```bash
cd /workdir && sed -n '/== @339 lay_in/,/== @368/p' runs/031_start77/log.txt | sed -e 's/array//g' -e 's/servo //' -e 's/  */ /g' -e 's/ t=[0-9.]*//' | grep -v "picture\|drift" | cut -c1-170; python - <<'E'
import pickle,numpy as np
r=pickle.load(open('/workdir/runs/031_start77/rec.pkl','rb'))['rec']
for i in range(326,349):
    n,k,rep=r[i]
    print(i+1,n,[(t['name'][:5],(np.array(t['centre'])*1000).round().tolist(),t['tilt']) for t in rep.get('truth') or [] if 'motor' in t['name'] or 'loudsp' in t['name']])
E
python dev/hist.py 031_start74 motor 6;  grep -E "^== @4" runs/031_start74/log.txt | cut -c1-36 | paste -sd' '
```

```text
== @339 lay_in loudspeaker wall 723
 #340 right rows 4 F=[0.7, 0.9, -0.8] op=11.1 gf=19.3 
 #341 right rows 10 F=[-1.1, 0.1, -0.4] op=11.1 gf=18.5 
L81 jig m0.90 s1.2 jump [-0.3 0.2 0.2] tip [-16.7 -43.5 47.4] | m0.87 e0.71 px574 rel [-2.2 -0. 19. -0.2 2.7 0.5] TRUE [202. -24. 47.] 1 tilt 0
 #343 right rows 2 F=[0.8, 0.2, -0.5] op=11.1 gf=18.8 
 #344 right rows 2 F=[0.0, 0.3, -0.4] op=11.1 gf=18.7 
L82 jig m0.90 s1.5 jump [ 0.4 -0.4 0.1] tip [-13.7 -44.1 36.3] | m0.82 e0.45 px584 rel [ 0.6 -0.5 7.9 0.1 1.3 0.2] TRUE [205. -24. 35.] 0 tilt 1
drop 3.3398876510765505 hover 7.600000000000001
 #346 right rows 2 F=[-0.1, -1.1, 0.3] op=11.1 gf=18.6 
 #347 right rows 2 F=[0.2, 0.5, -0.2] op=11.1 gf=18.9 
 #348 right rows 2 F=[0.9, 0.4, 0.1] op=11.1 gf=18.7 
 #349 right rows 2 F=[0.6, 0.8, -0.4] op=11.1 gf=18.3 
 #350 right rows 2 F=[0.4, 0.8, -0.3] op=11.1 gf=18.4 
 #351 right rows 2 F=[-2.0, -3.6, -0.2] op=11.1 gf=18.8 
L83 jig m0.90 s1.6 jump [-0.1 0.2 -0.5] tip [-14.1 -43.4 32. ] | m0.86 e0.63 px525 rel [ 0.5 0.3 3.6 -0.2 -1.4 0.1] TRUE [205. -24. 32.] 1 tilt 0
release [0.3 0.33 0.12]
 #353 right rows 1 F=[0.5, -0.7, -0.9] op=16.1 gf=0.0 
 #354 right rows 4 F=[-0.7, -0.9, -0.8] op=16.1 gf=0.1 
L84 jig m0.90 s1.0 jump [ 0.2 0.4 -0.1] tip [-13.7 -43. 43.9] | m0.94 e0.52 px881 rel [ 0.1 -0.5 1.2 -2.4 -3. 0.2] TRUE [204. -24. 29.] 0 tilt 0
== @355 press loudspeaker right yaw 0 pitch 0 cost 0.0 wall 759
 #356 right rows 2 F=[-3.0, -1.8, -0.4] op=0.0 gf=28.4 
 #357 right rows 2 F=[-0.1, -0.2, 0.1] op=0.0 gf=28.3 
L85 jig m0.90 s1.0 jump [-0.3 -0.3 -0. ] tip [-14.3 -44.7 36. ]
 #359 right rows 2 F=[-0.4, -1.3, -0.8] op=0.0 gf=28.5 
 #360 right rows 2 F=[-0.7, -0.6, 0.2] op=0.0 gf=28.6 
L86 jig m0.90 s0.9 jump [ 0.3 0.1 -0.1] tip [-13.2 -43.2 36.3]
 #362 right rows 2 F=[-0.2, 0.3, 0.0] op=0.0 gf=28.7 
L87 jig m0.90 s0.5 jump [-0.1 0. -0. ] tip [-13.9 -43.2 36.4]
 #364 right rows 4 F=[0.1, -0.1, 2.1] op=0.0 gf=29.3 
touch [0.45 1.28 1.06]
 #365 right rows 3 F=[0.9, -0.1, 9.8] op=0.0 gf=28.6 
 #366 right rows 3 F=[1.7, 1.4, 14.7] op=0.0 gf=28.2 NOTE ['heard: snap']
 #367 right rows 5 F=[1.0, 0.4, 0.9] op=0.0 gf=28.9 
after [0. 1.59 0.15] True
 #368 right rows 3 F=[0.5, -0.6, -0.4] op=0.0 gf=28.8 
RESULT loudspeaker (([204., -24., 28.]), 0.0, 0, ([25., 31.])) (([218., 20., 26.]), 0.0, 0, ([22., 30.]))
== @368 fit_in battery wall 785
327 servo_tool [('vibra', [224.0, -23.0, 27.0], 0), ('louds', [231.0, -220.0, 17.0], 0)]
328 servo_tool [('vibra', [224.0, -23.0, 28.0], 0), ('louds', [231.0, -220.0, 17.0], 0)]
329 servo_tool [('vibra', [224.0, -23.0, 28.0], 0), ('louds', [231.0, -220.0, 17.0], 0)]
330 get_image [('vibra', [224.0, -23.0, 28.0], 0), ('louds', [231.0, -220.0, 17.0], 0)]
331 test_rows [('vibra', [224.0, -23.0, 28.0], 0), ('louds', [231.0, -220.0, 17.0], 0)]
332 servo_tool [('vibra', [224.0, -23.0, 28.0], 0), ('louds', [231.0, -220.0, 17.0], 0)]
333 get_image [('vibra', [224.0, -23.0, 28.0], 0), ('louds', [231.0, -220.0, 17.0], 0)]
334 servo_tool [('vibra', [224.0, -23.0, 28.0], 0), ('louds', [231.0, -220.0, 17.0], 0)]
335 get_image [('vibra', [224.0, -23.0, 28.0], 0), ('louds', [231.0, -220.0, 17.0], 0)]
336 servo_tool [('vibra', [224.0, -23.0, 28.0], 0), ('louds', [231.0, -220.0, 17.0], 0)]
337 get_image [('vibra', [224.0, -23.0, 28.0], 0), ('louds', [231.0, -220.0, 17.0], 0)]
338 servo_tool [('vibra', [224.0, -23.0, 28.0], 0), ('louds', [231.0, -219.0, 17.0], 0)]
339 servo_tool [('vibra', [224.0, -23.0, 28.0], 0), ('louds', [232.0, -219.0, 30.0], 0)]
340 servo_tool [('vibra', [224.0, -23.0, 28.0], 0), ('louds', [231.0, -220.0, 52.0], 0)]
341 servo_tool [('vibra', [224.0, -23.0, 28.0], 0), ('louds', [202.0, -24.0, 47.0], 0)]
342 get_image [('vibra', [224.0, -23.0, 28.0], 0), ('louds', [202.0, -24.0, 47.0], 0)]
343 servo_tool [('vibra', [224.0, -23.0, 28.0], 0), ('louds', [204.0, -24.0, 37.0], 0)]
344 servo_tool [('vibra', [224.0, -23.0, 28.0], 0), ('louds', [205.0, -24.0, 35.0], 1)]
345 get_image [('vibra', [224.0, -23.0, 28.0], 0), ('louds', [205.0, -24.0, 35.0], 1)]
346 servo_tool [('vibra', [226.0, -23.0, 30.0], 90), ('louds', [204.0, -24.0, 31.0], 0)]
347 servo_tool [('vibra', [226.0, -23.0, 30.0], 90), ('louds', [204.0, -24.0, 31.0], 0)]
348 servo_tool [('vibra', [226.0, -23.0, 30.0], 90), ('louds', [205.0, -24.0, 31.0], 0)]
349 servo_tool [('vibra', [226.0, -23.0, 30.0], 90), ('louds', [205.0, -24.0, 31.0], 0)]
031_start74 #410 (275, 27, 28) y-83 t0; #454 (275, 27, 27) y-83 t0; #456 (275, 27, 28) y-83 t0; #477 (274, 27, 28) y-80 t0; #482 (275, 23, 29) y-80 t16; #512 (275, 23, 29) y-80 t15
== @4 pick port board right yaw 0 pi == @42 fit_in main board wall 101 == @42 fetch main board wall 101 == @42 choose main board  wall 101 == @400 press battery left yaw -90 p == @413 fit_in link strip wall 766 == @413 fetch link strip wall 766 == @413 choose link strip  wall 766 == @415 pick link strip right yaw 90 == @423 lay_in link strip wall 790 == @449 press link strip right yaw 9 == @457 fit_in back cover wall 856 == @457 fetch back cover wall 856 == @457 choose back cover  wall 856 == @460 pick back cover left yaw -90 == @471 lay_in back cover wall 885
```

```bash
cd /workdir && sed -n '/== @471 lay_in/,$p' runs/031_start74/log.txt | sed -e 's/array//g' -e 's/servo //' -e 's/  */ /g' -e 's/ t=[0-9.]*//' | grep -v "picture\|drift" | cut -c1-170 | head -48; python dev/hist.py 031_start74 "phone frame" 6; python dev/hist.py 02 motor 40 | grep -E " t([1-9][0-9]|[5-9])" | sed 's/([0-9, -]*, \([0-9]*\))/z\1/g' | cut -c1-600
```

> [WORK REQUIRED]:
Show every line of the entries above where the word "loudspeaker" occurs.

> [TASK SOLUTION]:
== @339 lay_in loudspeaker wall 723
== @355 press loudspeaker right yaw 0 pitch 0 cost 0.0 wall 759
RESULT loudspeaker (([204., -24., 28.]), 0.0, 0, ([25., 31.])) (([218., 20., 26.]), 0.0, 0, ([22., 30.]))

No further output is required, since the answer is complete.